Famous Australian Vineyards
Monday, 10 October 2011
The Australian wine scene is made up of a combination of small boutique wineries experimenting with new varietals and large labels who sell around the world and have become established global brands. The ten biggest wineries in Australia, in fact, are responsible for more than half of all the country’s wine production. These are five names to watch out for:
Based in the Barossa Valley and established in 1966 by Wolfgang Blass, a German immigrant with a masters degree in winemaking, the Wolf Blass label has established itself as one of Australia’s foremost brands. It’s best known for its range of Wolf Blass Platinum Label wines, available as Cabernet Sauvignons and Shiraz. The company’s wines have picked up more than 3,000 awards and Wolf Blass has been named International Winemaker of the Year.
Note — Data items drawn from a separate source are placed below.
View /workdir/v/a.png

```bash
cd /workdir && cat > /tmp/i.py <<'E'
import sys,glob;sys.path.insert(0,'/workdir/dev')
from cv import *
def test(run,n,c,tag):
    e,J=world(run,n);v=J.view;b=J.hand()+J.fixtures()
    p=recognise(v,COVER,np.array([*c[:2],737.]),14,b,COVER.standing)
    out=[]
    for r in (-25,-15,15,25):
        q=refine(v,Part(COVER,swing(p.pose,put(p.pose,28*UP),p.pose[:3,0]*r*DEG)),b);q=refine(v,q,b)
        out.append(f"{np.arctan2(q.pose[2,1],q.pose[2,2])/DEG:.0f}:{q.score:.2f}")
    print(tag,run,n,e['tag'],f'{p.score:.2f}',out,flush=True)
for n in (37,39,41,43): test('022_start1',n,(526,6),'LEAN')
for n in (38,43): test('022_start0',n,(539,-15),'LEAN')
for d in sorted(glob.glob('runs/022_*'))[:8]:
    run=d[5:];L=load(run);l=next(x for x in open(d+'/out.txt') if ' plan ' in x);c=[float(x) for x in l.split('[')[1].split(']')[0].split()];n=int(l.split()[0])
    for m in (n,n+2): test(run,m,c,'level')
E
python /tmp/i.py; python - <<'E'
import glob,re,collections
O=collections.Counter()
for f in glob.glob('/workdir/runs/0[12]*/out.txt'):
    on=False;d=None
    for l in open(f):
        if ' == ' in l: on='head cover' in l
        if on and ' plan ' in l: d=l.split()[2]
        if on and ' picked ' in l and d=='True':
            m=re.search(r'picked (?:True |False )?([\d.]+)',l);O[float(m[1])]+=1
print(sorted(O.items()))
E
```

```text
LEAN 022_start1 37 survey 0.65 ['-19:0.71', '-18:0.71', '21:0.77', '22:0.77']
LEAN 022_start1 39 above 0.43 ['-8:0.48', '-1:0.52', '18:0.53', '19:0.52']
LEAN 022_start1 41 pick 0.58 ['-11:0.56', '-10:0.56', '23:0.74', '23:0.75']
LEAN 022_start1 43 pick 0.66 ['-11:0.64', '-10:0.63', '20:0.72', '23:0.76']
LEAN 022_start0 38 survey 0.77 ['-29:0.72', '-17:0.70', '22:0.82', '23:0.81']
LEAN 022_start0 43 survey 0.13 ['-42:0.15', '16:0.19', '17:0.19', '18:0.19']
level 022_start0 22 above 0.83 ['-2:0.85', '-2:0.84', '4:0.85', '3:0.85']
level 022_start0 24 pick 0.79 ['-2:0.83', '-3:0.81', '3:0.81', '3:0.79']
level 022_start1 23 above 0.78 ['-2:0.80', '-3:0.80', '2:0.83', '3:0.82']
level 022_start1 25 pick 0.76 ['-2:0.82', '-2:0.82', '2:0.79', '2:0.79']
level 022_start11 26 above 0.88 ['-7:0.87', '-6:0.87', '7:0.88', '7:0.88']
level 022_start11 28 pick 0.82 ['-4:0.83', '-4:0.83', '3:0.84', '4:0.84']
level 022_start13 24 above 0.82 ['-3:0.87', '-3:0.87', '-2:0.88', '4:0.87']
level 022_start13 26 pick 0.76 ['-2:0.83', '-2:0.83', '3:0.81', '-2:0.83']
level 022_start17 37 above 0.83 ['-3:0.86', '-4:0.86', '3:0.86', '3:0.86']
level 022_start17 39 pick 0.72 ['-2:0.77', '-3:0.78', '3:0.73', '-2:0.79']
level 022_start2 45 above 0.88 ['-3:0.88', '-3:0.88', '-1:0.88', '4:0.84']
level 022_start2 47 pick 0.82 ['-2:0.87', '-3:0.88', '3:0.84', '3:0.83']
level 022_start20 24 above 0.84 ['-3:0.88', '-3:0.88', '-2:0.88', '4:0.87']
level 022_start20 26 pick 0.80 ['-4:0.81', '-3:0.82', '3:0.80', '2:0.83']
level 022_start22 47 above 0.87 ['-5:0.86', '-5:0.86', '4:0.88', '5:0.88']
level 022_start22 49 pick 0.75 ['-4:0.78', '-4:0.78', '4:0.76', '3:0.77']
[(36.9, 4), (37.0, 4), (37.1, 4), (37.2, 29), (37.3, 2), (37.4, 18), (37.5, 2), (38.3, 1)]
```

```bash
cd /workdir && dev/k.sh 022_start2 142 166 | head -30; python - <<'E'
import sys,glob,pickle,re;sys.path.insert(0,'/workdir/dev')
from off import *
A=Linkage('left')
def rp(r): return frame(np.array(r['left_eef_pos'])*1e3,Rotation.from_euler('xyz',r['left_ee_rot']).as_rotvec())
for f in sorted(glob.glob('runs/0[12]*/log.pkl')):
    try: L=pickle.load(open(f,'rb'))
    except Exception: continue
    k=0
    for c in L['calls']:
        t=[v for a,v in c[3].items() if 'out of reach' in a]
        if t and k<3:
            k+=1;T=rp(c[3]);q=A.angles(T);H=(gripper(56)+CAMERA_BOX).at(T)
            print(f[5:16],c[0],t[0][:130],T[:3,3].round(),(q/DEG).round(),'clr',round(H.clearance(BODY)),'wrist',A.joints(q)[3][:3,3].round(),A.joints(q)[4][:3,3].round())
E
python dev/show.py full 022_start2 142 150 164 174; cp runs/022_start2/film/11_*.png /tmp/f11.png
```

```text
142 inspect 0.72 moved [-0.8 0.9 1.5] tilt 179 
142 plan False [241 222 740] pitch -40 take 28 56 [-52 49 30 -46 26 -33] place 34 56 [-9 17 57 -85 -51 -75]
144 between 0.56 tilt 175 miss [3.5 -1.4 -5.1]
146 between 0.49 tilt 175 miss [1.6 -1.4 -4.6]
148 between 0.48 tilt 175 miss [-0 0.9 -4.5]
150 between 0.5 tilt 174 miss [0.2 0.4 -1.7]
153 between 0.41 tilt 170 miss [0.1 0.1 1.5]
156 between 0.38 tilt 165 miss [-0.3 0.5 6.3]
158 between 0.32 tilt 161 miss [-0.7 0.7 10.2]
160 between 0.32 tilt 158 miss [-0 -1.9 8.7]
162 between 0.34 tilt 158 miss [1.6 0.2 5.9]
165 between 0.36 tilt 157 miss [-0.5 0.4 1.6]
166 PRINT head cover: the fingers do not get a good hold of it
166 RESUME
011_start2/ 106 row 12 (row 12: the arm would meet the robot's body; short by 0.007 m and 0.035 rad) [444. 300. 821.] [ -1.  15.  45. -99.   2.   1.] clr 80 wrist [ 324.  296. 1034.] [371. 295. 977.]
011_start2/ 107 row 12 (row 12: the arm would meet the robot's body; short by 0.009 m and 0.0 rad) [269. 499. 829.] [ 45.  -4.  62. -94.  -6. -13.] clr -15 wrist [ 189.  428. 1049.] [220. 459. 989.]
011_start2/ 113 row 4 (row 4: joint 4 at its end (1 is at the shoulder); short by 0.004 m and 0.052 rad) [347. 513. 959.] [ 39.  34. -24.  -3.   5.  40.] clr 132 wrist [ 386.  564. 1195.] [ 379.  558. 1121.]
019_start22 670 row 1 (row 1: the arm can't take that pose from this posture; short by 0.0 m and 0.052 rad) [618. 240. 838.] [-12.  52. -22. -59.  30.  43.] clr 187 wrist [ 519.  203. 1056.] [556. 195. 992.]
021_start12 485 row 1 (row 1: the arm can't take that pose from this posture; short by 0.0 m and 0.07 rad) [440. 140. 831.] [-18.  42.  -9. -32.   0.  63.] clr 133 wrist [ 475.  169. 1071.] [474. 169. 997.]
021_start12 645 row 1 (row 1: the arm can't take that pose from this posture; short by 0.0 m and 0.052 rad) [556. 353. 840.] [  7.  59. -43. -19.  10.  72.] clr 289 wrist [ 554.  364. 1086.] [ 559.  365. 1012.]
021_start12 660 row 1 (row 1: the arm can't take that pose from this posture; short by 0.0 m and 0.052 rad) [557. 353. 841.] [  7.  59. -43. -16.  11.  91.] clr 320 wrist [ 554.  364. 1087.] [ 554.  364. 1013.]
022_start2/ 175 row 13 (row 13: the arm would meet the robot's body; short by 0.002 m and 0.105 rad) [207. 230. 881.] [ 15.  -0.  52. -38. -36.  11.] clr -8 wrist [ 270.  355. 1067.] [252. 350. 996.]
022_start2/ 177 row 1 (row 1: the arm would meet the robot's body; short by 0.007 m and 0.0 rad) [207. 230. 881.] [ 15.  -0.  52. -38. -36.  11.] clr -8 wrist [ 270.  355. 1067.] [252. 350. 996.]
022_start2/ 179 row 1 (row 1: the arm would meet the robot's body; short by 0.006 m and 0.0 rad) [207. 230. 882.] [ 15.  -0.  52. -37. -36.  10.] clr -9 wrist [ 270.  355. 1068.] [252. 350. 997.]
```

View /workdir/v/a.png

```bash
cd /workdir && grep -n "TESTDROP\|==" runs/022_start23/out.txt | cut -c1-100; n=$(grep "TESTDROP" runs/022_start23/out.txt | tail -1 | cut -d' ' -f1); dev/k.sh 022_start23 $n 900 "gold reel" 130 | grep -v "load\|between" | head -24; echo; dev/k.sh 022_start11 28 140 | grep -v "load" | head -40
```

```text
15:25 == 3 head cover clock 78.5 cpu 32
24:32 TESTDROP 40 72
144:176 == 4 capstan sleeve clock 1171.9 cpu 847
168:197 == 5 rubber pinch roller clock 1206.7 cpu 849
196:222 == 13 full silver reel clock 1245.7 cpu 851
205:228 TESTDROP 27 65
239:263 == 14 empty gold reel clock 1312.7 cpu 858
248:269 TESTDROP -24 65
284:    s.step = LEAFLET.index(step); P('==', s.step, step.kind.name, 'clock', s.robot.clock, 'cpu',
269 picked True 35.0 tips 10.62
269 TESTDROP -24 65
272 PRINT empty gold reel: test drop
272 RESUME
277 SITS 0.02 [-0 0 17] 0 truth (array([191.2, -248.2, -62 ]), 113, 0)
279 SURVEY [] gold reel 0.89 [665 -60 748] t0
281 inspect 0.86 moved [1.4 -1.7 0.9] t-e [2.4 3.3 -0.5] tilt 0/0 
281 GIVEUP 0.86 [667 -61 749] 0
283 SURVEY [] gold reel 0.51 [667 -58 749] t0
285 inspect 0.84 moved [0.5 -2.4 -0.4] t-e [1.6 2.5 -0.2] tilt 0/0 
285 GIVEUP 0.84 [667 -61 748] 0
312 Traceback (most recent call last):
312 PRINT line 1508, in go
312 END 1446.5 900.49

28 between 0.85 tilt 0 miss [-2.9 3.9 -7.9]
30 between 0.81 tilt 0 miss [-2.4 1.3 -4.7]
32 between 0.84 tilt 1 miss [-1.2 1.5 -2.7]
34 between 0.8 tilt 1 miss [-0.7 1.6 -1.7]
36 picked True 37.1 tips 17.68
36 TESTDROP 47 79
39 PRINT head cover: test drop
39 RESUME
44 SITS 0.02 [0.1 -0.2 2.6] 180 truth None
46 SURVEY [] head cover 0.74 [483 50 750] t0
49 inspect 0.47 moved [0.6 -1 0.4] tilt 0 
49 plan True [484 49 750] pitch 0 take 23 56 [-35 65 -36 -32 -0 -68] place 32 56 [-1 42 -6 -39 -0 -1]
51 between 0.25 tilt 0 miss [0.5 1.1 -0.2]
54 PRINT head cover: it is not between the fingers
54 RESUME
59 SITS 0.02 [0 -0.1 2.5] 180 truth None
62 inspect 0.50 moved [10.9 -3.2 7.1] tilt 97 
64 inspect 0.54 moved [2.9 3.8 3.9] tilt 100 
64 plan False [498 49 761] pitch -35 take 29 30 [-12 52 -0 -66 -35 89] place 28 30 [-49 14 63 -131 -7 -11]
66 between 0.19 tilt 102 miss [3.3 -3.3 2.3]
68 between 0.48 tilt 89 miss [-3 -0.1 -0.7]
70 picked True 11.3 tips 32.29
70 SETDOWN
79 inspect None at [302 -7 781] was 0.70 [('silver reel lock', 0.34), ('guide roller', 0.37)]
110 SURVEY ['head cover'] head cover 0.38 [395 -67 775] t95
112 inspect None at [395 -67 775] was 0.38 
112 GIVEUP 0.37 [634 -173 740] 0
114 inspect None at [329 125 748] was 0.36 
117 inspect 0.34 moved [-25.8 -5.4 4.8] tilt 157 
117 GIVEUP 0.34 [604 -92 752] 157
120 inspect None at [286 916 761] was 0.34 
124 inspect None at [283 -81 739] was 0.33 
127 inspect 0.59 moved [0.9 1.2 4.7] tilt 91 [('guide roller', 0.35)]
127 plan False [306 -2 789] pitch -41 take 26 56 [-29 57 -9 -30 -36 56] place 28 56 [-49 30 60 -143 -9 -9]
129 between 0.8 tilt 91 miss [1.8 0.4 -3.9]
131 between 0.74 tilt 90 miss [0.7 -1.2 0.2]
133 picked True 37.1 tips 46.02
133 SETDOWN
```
Also based in the Barossa Valley, but a lot older than Wolf Blass, having been founded in 1851, Seppelt was already Australia’s largest wine company in 1900. While it has more than 150 years of winemaking experience to draw on, it also enjoys the foresight of Oscar Benno Seppelt, the founder Joseph Seppelt’s son. In 1878, Benno chose a 500 litre barrel of port-style wine and declared that it would be allowed to mature for a hundred years. The company has continued the tradition every year since, opening the first barrel of Seppeltfield’s signature 100-year-old Para Tawney port in 1978.
Based on both the Magill Estate near Adelaide, where the label grows Shiraz, and the Barossa Valley, where the company’s nearly 1700 acres grow a range of Cabernet Sauvignon and Shiraz, as well as Mataro, Grenache, Semillon, Chardonnay and Sangiovese, Penfolds is another of Australia’s oldest wineries. The vinery was founded in 1844 by Dr. Christopher Rawson Penfold, an English doctor who arrived in Australia with vine cuttings from southern France, convinced that wine brought important medical benefits. Today, the company, now owned by Treasury Wine Estates, produces 1.4 million cases a year.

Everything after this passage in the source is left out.